The Science of Deduction Sherlock Holmes took his bottle from the corner of the mantel-piece and his hypodermic syringe from its neat morocco case. With his long, white, nervous fingers he adjusted the delicate needle, and rolled back his left shirt-cuff. For some little time his eyes rested thoughtfully upon the sinewy forearm and wrist all dotted and scarred with innumerable puncture-marks. Finally he thrust the sharp point home, pressed down the tiny piston, and sank back into the velvet-lined arm-chair with a long sigh of satisfaction.
Three times a day for many months I had witnessed this performance, but custom had not reconciled my mind to it.

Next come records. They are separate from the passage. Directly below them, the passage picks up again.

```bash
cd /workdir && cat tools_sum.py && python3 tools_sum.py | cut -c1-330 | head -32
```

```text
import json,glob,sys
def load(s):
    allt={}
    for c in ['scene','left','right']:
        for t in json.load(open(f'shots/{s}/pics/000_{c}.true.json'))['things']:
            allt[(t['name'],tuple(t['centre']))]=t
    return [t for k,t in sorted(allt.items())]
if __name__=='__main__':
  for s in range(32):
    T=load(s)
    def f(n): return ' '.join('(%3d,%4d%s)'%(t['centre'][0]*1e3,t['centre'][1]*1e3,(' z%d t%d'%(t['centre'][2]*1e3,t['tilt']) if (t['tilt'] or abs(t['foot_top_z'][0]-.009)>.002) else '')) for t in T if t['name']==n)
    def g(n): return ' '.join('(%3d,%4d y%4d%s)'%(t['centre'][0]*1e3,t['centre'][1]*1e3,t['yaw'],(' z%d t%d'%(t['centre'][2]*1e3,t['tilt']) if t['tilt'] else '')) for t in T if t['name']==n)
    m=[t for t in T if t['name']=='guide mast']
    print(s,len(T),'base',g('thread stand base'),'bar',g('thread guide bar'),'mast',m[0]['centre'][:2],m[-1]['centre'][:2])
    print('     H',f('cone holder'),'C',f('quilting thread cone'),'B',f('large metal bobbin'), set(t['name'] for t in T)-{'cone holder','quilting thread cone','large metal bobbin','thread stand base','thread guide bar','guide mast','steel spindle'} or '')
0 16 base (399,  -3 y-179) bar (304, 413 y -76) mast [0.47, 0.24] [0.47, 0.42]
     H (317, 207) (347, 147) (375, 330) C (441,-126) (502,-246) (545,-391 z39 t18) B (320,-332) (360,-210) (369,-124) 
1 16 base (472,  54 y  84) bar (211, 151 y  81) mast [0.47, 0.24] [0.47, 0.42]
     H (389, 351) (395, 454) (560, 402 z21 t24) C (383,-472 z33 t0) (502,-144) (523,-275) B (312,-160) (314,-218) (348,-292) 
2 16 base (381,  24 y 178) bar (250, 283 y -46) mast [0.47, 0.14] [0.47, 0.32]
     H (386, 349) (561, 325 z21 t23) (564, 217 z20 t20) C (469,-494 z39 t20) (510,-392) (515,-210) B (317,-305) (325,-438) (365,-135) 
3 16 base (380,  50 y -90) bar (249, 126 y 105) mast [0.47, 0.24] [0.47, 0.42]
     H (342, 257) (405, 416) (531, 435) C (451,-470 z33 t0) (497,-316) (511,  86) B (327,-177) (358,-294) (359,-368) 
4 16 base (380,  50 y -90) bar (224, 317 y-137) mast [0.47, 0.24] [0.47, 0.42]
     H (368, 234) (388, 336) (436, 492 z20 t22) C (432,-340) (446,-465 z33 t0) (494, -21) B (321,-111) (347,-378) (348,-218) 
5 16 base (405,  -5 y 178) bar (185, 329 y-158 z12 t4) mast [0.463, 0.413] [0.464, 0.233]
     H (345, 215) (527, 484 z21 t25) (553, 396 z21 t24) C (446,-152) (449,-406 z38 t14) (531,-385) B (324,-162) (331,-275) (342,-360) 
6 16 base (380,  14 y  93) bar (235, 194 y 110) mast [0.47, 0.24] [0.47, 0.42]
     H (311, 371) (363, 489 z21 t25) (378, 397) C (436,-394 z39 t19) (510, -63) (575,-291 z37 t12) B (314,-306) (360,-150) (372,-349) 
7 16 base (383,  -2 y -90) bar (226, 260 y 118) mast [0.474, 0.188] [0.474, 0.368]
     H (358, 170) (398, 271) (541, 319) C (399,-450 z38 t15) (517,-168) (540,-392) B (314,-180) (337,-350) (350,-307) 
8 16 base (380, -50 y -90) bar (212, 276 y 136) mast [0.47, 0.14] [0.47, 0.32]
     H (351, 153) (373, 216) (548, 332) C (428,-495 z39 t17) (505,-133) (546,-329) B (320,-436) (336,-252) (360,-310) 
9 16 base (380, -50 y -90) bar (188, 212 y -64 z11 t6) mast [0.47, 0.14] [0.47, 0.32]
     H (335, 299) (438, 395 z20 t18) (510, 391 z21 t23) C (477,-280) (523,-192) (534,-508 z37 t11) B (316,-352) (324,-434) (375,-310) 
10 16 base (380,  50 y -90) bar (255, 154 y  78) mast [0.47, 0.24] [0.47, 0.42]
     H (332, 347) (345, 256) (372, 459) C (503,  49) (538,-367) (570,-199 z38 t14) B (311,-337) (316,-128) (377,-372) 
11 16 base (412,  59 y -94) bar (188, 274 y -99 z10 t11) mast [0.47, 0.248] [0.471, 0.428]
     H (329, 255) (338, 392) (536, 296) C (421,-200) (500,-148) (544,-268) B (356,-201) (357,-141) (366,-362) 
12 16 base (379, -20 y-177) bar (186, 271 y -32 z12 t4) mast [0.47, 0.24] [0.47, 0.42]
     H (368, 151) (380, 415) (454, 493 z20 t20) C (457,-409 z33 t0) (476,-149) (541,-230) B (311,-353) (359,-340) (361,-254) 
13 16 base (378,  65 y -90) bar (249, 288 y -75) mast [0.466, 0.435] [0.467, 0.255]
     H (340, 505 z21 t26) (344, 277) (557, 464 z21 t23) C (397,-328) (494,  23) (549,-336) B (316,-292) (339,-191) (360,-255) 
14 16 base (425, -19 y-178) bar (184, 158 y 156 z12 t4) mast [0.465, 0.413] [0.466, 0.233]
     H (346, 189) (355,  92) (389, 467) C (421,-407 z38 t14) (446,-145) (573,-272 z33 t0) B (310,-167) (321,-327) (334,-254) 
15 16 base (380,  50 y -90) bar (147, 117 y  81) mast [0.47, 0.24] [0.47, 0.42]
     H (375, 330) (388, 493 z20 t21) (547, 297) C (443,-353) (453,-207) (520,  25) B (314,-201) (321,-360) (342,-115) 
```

On the contrary, from day to day I had become more irritable at the sight, and my conscience swelled nightly within me at the thought that I had lacked the courage to protest. Again and again I had ed a vow that I should deliver my soul upon the subject, but there was that in the cool, nonchalant air of my companion which made him the last man with whom one would care to take anything approaching to a liberty. His great powers, his masterly manner, and the experience which I had had of his many extraordinary qualities, all made me diffident and backward in crossing him.
Yet upon that afternoon, whether it was the Beaune which I had taken with my lunch, or the additional exasperation produced by the extreme deliberation of his manner, I suddenly felt that I could hold out no longer. "Which is it to-day?" I asked,—"morphine or cocaine?"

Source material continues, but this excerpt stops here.